I’m the opposite, when I started playing bass in my 20s I started to realize that the bass does a lot more by not really being heard than when it is heard. I’m not saying that a bass line that really stands out in a song is bad thing at all. But, take away the bass from songs where you don’t really notice it so much and the song will really become less interesting.
I agree with you. The thing with a lot of bass parts in pop, rock, metal, whatever, is they just stick to the root notes the guitar is playing, and you wouldn’t really notice if it was gone. Good bassists know how to walk around the frets, chuck in a few extra notes here and there, and add something to the song.
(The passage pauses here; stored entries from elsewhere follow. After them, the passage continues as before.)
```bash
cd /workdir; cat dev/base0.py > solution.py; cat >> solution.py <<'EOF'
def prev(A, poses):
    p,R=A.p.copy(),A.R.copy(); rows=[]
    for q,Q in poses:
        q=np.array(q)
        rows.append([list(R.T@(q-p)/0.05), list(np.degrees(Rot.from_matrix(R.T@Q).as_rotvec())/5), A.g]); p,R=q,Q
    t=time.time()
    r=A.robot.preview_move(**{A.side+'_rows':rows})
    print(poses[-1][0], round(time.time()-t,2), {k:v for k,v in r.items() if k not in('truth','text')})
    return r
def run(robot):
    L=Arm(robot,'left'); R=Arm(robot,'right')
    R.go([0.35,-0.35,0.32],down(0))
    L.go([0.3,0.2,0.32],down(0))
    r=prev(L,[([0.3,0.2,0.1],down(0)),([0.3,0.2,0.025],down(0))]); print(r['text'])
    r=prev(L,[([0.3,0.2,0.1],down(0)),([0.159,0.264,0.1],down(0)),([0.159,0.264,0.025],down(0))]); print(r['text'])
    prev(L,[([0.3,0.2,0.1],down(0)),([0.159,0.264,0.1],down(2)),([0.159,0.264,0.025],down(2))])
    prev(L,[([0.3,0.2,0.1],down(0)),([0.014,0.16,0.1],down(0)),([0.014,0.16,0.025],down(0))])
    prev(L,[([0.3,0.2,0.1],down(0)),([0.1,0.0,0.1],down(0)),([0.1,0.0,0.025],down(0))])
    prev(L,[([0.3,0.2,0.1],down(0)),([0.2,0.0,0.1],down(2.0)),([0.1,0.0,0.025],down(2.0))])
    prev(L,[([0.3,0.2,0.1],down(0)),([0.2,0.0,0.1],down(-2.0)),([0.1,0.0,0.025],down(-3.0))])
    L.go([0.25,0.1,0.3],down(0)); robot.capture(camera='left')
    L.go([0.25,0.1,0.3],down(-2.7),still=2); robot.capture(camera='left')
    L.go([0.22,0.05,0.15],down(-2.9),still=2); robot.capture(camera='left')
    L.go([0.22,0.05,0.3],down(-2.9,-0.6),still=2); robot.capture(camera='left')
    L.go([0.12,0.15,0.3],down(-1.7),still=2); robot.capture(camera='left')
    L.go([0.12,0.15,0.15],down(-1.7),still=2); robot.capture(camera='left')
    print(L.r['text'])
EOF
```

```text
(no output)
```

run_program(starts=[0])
It’s a strangely subconscious thing… those bass parts make a difference, and if they were gone, you’d notice… but when they are there, they don’t immediately or consciously stick out. They do make all the difference tho.
I generally hate show off bassists, ‘look how many notes I can slap in a second’. Primus and Mr Bungle are the exceptions… but clowns like Vic Wooten, for all their talent, don’t have an ounce of discretion or taste in their bodies.
The only show off bassist who could ever get away with it was Jaco Pastorius. Check out ‘Portrait of Tracy’ to see what I mean. I had never heard the bass played like that, or that beautifully, up until then.
But anyway, I always thought that the bass lines in a lot of Ministry songs were repetitive and monotonous, so to speak. That is not a bad thing, but it always seems like it would be difficult to keep playing that over and over for 5 or 6 minutes. I guess after years of doing it, it’s no big deal, but I played bass for awhile and my fingers would start doing their own thing after awhile of something like that. So, I give Barker props for being able to do that. Doesn’t make him a musical genius or anything but it is something I could never do so it is what it is.
Strangely, all the basslines he used for Ministry and RevCo, and I mean, EVERY one was oddly hypnotic. I remember listening to No Devotion with my sister in the car and she goes ‘It goes on a bit, but… you want more of it, it’s sort of mesmerising’. She hit the nail on the head with that one.